High-speed dispersers are commonly used for blending low to medium-viscosity adhesives, films, coatings and polymers. The saw-tooth open disc blades travel at roughly 5,000 feet per minute and are designed to induce vigorous turbulent flow within a low-viscosity batch. It creates a vortex into which dry ingredients like fillers, pigments, and thickeners can be poured for fast wetting while shear forces help break up agglomerates.
High shear mixers provide specialized solutions for challenging powder wetting applications. ideal for reducing the size of agglomerates and droplets in fine dispersions and emulsions to create scalable, highly repeatable products. Comprised of a rotor that turns at high speed within a stationary stator, materials are continuously drawn into one end of the mixing head and expelled at high velocity through the openings of the stator. As fast as material is expelled, more is drawn into the bottom of the rotor/stator generator, which promotes continuous flow and complete mixing.
Sub-surface powder injection systems maximize the efficiency of high shear mixers when incorporating powdered materials. The modified rotor/stator assembly is specially designed to create negative pressure (vacuum) behind the rotor, which can be used as the motive force to inject powdered (or liquid) ingredients directly into the high shear zone. This approach eliminates powder dusting, reduces air entrainment, and ensures immediate exposure to maximum shear forces resulting in faster incorporation times, improved dispersion quality, and reduced overall processing cycles.
Multi-shaft mixers are ideal for mixing adhesive slurries, cements and pastes that are high-solids, viscous formulations that cannot be processed in a single disperser or rotor/stator mixer. They combine a high-speed disperser and/or a high shear rotor stator with a low-speed anchor blade. This highly customizable configuration is effective for medium- to high-viscosity materials that require both shear and bulk movement. The anchor feeds the product towards the disperser blade and rotor stator ensuring that the mixture is constantly in motion.
Double planetary mixers are designed to handle extremely thick, non-flowing materials such as filled epoxies, silicone sealants, rubber-based adhesives, or reactive urethanes.

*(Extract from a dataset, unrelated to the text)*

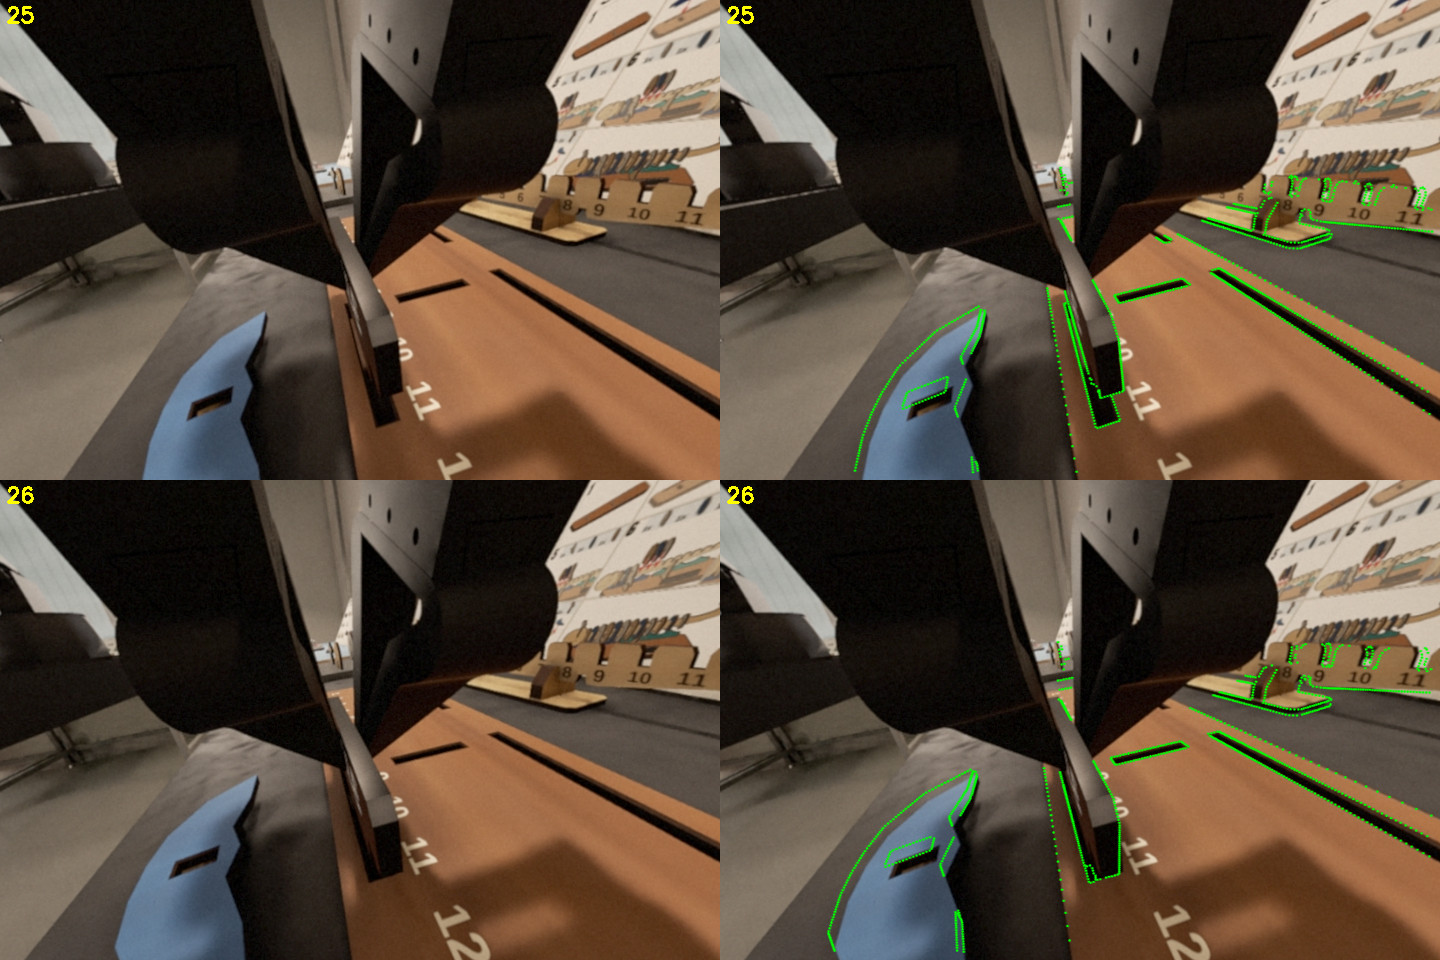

The mixing blades revolve on their own axes while orbiting the vessel, imparting intense kneading and turnover with minimal heat buildup. These mixers are often equipped with vacuum capability and jacketed vessels for temperature control.
Control Key Process Parameters
Consistent adhesive quality depends not only on the mixer type, but also on how well the mixing process is controlled. Modern mixing systems are often equipped with automated control panels and programmable logic controllers (PLCs) that allow operators to set and monitor multiple parameters throughout the mix cycle. These systems can regulate motor speeds, switch between mixing stages, apply vacuum or inert gas environments, and manage heating or cooling cycles — all from a centralized interface. Advanced panels may include recipe storage, real-time data logging, and touchscreen interfaces for intuitive operation.
Automation improves repeatability and gives operators greater flexibility to fine-tune the process for different adhesive formulations or batch sizes. It also enhances safety by minimizing human error and ensuring the process stays within the desired operational limits.
Ultimately, the best mixer for a given adhesive depends on a variety of factors — viscosity, solids loading, reactivity, sensitivity to shear or temperature, order of material addition, vacuum/pressure, and batch size, to name a few. Evaluating these characteristics during mixer selection or scale-up can help avoid dispersion issues and improve overall product performance.